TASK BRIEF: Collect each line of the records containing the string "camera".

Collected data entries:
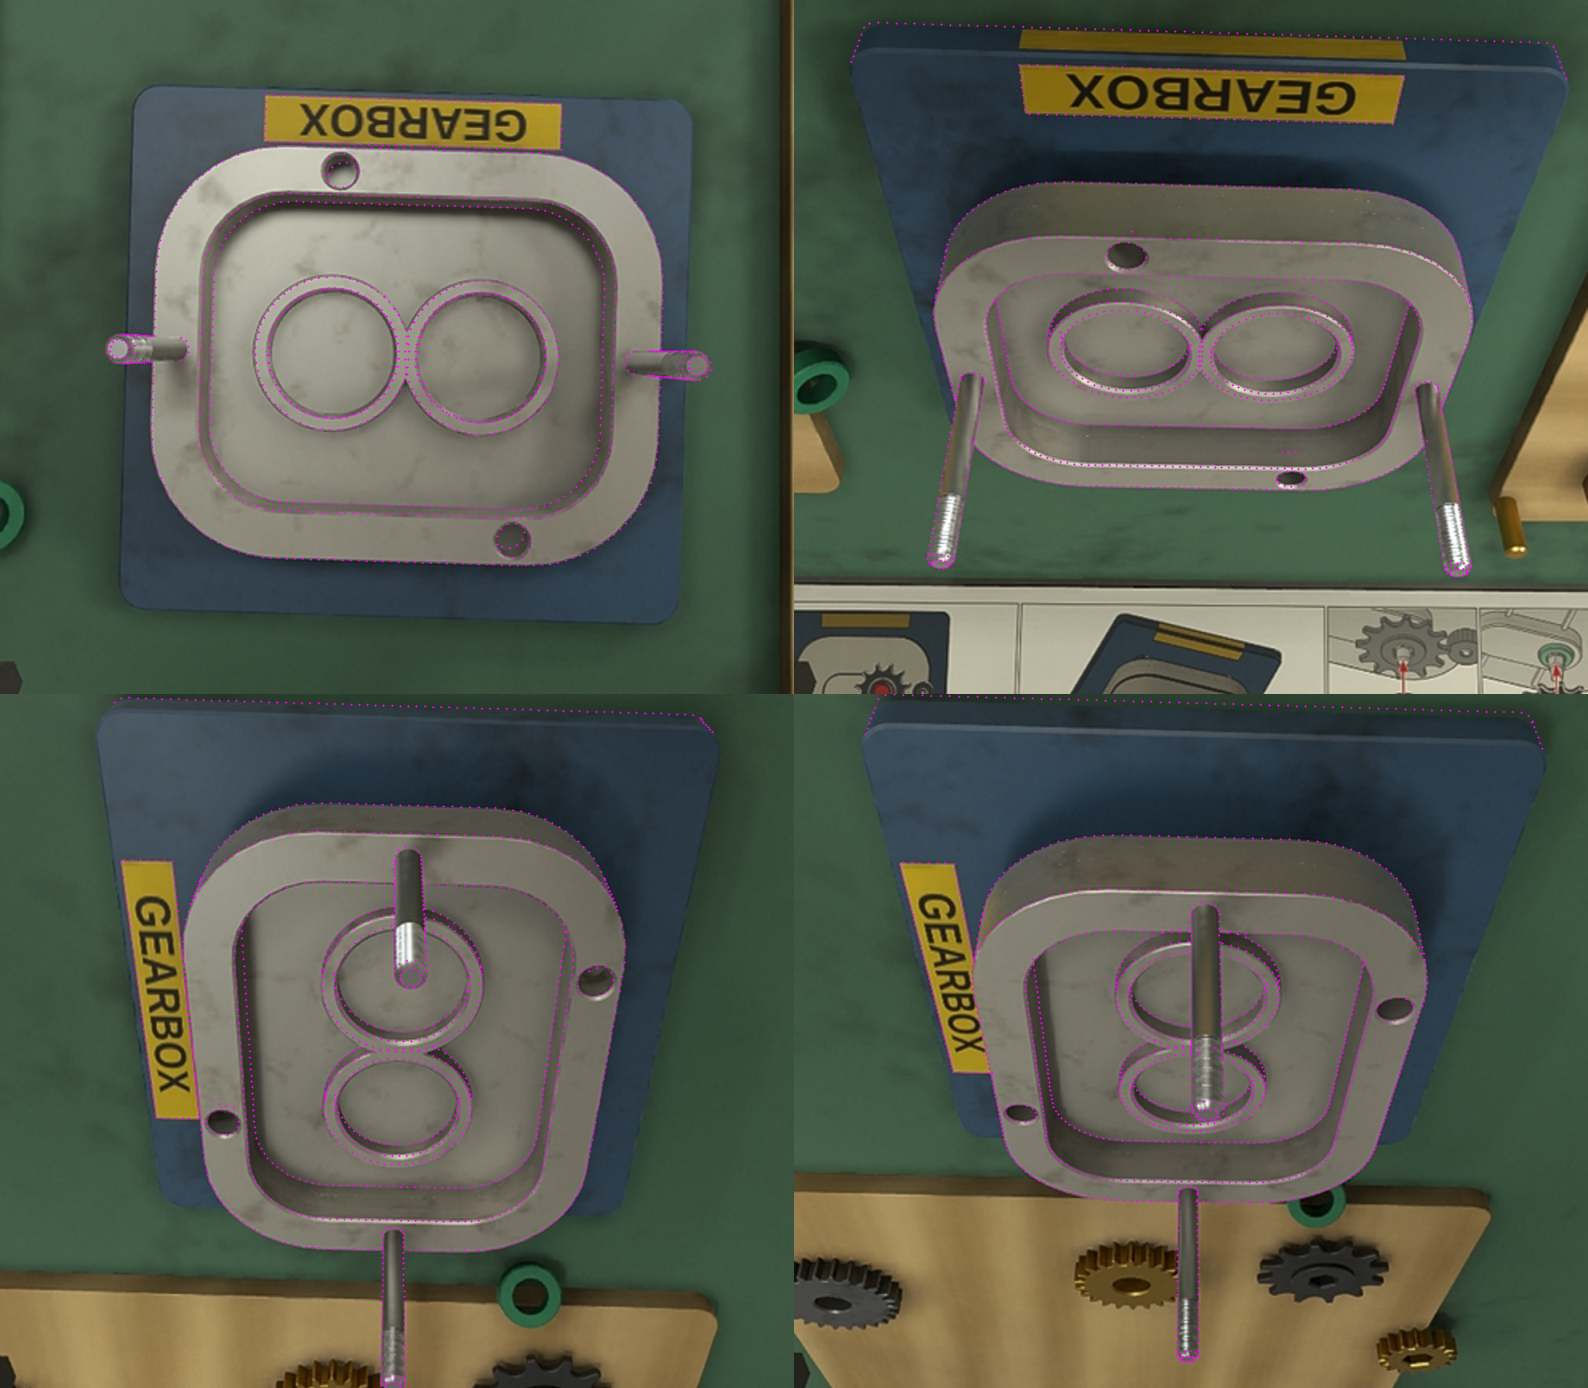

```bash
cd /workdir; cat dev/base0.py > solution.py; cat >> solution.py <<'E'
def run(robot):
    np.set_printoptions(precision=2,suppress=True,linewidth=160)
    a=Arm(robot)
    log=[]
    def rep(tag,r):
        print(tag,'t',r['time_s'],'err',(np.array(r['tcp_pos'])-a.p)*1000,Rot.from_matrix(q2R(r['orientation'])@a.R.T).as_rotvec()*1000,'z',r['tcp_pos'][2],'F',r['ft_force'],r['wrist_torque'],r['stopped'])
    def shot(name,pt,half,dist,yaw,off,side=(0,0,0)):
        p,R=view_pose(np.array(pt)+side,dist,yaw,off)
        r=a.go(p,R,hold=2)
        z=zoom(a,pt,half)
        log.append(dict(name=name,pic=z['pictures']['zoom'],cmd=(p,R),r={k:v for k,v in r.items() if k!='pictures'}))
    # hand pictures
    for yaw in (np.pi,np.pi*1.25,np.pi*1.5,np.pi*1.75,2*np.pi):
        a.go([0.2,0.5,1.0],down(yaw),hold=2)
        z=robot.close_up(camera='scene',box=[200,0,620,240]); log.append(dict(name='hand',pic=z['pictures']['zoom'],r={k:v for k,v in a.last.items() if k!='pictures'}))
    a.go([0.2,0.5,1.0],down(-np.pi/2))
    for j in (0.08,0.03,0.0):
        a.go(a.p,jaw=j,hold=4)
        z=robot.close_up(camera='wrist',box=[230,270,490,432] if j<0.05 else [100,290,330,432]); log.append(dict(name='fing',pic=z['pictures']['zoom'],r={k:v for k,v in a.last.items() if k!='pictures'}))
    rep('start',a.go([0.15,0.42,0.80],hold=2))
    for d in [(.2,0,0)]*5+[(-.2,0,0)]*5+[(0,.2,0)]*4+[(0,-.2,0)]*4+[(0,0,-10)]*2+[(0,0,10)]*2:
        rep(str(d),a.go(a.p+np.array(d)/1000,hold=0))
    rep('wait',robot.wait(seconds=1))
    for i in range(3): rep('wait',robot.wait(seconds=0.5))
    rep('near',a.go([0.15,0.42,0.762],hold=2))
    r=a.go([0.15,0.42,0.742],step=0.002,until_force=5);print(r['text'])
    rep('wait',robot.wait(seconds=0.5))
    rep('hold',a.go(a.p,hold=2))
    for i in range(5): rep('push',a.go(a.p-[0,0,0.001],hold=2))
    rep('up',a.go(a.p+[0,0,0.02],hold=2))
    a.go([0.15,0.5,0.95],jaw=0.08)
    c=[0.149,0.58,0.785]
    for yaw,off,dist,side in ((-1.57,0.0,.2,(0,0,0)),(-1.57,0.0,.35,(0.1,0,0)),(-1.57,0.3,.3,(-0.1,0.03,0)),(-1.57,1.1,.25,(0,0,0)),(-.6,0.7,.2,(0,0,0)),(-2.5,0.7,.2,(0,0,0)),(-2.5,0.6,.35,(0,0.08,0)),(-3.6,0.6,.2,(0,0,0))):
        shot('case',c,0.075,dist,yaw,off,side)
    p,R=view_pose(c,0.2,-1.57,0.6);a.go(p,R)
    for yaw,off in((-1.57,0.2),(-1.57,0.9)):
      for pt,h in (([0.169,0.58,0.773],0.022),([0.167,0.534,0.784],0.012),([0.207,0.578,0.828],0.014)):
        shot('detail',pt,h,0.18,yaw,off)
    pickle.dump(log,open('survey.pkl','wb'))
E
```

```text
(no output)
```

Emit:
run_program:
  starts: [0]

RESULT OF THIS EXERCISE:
        z=robot.close_up(camera='scene',box=[200,0,620,240]); log.append(dict(name='hand',pic=z['pictures']['zoom'],r={k:v for k,v in a.last.items() if k!='pictures'}))
        z=robot.close_up(camera='wrist',box=[230,270,490,432] if j<0.05 else [100,290,330,432]); log.append(dict(name='fing',pic=z['pictures']['zoom'],r={k:v for k,v in a.last.items() if k!='pictures'}))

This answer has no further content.